Usut Kematian Bripda DP, Propam Polda Sulsel Periksa 6 Personel
MAKASSAR, iNewsCelebes.id – Usut kematian Bintara muda personel Samapta Polda Sulawesi Selatan (Sulsel) Bripda DP (19), yang meninggal dunia RSUD Daya setelah diduga jadi korban kekerasan senior pada Minggu (22/2/2026).
Bidang Profesi dan Pengamanan (Propam) Polda Sulsel langsung memeriksa enam personel yang diduga mengetahui atau memiliki keterkaitan dengan peristiwa tersebut.
Kabid Propam Polda Sulsel, Kombes Pol Zulham Effendy mengatakan bahwa pemeriksaan dilakukan untuk mengungkap secara menyeluruh rangkaian peristiwa yang berujung pada meninggalnya bintara muda tersebut.
“Ada enam orang yang telah kami periksa terkait meninggalnya korban,” ujar Kombes Zulham kepada awak media.
Selain pemeriksaan saksi internal, Propam juga mengambil langkah lanjutan dengan memindahkan jenazah Bripda DP dari RSUD Daya ke RS Bhayangkara Makassar guna kepentingan pemeriksaan medis dan forensik lebih mendalam.
“Kami juga telah memindahkan korban ke Rumah Sakit Bhayangkara untuk pemeriksaan lebih lanjut,” jelasnya.
Zulham menegaskan, proses pemeriksaan masih terus berjalan dan tidak menutup kemungkinan jumlah personel yang dimintai keterangan akan bertambah seiring pendalaman kasus.
“Dengan serangkaian pemeriksaan yang kami lakukan, sangat dimungkinkan akan ada tambahan personel yang diperiksa,” tegasnya.
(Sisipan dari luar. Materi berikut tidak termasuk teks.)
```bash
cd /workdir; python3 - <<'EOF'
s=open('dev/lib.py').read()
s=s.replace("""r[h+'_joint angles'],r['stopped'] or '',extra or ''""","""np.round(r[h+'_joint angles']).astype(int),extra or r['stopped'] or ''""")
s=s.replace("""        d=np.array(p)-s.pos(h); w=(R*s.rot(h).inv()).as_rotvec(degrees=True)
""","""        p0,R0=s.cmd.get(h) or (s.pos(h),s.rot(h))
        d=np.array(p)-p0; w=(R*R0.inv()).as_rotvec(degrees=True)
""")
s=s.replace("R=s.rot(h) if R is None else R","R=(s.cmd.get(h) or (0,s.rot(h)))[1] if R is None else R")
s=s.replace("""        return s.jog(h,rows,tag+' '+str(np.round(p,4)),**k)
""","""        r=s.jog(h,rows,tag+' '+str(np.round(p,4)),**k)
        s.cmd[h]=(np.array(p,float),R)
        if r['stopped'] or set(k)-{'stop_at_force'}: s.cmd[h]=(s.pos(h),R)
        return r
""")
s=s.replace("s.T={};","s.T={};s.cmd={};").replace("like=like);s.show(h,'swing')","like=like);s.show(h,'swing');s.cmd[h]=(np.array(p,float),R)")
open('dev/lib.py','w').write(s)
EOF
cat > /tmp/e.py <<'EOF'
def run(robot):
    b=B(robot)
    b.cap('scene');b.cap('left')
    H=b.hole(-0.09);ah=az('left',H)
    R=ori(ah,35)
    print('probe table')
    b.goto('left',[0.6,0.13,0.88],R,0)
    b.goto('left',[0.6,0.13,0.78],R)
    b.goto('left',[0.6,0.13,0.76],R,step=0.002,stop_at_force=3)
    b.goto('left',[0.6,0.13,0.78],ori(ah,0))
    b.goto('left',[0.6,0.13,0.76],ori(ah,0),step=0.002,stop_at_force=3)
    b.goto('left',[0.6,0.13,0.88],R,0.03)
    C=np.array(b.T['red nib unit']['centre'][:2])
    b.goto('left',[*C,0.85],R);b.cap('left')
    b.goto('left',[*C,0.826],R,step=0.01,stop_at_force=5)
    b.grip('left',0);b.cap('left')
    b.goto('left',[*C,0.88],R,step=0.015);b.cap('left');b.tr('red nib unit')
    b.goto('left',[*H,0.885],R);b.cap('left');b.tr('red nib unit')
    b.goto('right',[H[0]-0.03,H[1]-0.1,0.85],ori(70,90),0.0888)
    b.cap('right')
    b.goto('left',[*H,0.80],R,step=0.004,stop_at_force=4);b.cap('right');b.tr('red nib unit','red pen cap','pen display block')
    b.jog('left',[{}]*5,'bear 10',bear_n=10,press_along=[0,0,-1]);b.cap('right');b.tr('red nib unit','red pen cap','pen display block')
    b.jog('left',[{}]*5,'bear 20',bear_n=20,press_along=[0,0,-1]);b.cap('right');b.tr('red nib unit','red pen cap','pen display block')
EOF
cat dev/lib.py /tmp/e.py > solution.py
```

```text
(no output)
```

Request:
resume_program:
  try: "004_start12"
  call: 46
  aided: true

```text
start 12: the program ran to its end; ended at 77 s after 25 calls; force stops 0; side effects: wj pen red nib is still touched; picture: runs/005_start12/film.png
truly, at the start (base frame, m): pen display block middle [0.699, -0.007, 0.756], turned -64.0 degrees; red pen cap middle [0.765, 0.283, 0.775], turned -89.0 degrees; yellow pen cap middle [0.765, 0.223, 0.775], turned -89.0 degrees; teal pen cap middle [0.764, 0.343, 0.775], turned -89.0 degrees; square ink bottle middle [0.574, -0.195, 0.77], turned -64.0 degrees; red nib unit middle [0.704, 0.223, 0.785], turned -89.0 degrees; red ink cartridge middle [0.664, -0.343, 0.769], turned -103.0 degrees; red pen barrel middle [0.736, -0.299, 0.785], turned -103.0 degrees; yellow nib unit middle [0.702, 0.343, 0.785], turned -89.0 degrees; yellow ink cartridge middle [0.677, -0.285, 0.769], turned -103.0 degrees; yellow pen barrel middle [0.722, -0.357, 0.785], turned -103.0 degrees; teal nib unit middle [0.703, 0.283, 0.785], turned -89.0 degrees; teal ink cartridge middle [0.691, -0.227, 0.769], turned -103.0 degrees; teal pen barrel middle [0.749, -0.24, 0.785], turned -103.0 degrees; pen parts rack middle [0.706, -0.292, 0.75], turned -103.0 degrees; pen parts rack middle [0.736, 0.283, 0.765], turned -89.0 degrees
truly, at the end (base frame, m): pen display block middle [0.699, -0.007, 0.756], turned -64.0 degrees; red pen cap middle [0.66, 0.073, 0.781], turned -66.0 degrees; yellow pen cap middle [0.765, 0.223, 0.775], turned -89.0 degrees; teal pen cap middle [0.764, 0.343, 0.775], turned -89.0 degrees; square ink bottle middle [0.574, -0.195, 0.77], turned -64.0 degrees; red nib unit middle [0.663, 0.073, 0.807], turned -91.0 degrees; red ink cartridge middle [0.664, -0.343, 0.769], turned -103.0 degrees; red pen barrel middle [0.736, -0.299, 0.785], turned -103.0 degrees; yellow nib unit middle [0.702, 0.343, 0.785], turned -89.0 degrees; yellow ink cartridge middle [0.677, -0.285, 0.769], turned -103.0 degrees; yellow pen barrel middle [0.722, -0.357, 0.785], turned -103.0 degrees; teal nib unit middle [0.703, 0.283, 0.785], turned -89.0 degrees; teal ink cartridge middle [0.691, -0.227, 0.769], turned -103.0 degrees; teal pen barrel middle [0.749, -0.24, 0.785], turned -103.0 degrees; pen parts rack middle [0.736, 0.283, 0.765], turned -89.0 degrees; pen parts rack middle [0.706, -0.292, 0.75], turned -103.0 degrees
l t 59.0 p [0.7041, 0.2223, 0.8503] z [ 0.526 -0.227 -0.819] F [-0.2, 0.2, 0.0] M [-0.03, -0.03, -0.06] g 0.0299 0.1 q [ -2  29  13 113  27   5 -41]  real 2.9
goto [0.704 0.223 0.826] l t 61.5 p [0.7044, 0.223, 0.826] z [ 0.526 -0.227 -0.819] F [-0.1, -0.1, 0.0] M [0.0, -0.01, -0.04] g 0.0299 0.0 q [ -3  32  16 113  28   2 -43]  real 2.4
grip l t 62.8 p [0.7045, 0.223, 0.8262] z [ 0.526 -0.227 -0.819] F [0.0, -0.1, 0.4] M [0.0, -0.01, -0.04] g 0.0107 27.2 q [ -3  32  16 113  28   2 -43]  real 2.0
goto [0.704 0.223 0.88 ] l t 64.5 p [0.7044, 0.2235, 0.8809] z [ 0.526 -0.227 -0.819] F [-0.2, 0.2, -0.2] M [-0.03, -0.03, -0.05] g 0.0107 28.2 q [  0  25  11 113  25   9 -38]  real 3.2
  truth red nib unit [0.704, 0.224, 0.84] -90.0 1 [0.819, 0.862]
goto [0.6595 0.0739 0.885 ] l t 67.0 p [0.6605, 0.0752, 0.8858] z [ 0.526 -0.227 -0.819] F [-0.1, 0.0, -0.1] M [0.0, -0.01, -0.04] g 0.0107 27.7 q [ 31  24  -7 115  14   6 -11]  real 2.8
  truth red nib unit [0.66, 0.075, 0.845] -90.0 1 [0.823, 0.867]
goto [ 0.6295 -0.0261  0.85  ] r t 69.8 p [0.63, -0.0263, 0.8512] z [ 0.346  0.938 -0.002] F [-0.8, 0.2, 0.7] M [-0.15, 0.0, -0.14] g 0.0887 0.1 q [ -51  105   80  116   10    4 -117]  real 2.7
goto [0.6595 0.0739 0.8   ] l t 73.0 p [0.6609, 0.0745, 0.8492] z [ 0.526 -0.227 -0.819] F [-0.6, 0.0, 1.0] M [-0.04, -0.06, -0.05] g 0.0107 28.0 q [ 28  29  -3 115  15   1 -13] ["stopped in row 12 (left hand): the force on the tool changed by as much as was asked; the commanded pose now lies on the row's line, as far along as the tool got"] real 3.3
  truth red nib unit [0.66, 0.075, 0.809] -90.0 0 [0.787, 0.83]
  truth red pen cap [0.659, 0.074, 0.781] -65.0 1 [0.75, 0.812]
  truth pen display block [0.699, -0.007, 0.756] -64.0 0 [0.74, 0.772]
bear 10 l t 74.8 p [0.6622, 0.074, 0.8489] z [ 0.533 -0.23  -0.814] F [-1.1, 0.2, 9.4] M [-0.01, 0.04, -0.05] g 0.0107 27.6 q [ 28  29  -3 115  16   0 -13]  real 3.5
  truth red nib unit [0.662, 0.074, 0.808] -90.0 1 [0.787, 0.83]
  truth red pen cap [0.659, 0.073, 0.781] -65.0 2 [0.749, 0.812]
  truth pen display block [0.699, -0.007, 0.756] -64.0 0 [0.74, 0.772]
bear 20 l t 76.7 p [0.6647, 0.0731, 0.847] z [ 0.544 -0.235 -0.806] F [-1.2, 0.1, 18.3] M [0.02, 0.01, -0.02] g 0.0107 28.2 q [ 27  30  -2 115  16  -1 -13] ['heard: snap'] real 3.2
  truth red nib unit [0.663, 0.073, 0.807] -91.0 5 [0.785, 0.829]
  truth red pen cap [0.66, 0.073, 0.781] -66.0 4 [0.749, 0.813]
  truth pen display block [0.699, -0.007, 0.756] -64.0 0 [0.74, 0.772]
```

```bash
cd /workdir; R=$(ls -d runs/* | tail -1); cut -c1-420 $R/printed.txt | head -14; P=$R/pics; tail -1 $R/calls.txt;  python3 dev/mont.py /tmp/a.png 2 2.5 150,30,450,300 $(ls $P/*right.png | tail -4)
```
Langkah tersebut dilakukan untuk memastikan penyelidikan berjalan secara profesional, objektif, dan transparan.
Propam menegaskan komitmennya untuk mendalami setiap informasi yang berkembang, termasuk jika ditemukan adanya dugaan pelanggaran disiplin maupun tindak kekerasan.
Hingga kini, penyebab pasti meninggalnya Bripda DP masih dalam proses pendalaman.
Hasil pemeriksaan medis dan forensik dari Rumah Sakit Bhayangkara diharapkan dapat memberikan kejelasan terkait peristiwa tersebut.